Nell'Ontario contro una prevalenza generale di HIV+ dell'1,5%, fra coloro che sono associati alle carceri od agli istituti di correzione minorile si giunge al 9,4%º; il che significa che ogni anno almeno 600 sieropositivi entrano in carcere. Il dato è inferiore a quello della British Columbia e di Quebec, probabilmente a causa della minore penalizzazione del possesso di droga (53); va rilevato che nelle prigioni di questa provincia canadese, a parte la notoria prevalenza maschile fra i detenuti tossicodipendenti, il test sierologico è anonimo, è presente il counselling, non è consentita la circolazione di siringhe sterili ma sono ammessi preservativi e lubrificanti (sic) nonché disinfettanti orali.

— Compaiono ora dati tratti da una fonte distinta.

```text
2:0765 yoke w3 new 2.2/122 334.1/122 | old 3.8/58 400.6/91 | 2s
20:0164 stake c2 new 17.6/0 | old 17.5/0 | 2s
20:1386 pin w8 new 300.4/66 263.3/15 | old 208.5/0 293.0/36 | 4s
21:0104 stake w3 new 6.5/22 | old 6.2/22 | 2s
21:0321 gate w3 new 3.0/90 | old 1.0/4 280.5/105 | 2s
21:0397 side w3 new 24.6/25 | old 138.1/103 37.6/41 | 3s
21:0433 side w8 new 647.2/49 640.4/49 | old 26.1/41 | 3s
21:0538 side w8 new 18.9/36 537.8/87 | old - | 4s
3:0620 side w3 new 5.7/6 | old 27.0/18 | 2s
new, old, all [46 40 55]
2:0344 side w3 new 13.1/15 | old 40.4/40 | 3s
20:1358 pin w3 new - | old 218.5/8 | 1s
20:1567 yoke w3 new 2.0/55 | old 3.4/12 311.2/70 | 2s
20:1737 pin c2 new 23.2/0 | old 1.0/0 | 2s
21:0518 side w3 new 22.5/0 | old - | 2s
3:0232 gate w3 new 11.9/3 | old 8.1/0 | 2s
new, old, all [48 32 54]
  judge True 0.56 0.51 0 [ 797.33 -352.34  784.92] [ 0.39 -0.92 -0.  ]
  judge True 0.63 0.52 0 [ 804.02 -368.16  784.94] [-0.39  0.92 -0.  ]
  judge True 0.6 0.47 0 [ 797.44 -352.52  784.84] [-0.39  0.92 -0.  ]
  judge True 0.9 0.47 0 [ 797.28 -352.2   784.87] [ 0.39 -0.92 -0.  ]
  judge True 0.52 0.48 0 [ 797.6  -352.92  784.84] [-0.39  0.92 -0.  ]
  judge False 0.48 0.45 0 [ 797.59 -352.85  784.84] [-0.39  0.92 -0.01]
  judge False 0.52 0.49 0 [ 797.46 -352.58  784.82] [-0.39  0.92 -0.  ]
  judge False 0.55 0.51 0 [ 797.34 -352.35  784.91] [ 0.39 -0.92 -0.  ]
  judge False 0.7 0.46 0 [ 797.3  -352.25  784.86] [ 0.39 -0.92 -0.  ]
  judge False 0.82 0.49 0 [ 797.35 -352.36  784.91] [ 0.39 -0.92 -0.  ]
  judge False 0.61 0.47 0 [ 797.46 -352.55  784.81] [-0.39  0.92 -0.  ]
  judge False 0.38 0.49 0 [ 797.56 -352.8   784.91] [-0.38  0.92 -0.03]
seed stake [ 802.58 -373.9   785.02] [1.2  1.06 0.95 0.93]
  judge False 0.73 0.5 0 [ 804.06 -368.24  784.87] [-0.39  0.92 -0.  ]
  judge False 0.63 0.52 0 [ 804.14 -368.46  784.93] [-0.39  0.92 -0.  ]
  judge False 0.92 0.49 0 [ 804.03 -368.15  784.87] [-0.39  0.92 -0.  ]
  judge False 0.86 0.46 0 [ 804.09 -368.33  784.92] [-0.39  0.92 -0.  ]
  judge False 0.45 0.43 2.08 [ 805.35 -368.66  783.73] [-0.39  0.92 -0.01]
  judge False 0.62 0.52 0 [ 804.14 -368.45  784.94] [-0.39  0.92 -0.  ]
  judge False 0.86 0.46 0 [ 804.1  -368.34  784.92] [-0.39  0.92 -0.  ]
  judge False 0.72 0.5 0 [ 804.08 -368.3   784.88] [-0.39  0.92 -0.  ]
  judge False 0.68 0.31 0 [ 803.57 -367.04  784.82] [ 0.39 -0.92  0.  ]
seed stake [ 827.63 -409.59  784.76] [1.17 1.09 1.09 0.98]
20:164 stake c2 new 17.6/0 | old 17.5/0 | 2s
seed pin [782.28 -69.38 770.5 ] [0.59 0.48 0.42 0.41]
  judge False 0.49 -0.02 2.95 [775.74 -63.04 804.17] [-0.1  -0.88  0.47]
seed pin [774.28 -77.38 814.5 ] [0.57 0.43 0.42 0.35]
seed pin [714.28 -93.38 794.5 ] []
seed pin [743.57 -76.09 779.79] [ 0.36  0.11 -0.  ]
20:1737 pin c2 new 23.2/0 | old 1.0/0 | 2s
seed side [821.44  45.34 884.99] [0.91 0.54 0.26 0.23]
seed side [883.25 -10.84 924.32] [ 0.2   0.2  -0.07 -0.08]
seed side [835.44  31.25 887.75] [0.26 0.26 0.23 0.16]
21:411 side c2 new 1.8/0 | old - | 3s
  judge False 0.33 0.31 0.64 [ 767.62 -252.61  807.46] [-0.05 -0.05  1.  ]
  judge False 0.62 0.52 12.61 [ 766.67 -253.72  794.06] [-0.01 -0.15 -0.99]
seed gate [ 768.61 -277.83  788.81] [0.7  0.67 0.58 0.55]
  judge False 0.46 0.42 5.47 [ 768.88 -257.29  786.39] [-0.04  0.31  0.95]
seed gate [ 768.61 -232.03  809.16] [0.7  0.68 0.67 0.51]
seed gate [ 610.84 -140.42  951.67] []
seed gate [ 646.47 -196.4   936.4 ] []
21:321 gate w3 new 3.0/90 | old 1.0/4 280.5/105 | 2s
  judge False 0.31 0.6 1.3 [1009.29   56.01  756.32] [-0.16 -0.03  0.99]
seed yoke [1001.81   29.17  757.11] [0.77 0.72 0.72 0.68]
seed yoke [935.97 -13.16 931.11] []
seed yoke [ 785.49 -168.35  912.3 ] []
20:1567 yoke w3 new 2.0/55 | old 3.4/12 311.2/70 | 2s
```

Prima infezione con ceppi AZT-resistenti. Secondo l'esperienza australiana l'infezione con ceppi resistenti all'AZT non comporta una minore sopravvivenza (54): è il caso di sieroconvertitori che pur non avendo praticato al cuna terapia antiretrovirale hanno avuto dimostrazioni in vitro di resistenza. Ma la mutabilità del virus ha fatto si che a distanza di tempo si isolassero varianti sensibili. Per quanto riguarda l'infettività della forma primaria si conferma il rischio delle manifestazioni simil-influenzali (esperienza delle coorti di omosessuali con un totale di 20.000 soggetti) nonché quello del rapporto eterosessuale con immigrati dai Caraibi e dai Paesi africani, specie quando nella fase primaria vi è antigenemia p24 (55).

Qual'è la previsione dell'impatto dell'HIV sulla coorte degli emofilici? Sulla base del fatto che almeno metà degli emofiliaci USA sono stati contagiati negli anni `70 e primi `80 e tenendo conto della diffusione dei portatori (o meglio delle portatrici), si calcola il futuro fra il 1980 ed il 2180 (56); secondo il modello elaborato l'evento AIDS produrrà una riduzione minima nella nascita "attesa" di emofiliaci (1,79%) e di portatori (2,63%) nei prossimi 200 anni. Comunque potrebbero esservi variazioni legate alla diversa fecondità e alla proporzione di nascite con emofilia dovute a mutazioni genetiche.

Realizzazione della sieropositività e suicidio. Le statistiche militari americane relative a 4.147 candidati all'arruolamento scartati in quanto HIV+ non mostrano nel follow up nel periodo 1985-93 una mortalità per suicidio superiore a quella dei coetanei scartati per altri motivi (57). E' probabile che la mancanza di sintomi riduca lo stress per cui quando compaiono sintomi sarebbe opportuno un counselling psicologico in quanto nella casistica AIDS il suicidio è più frequente (da 7 fino a 36 volte) rispetto ai coetanei non infetti.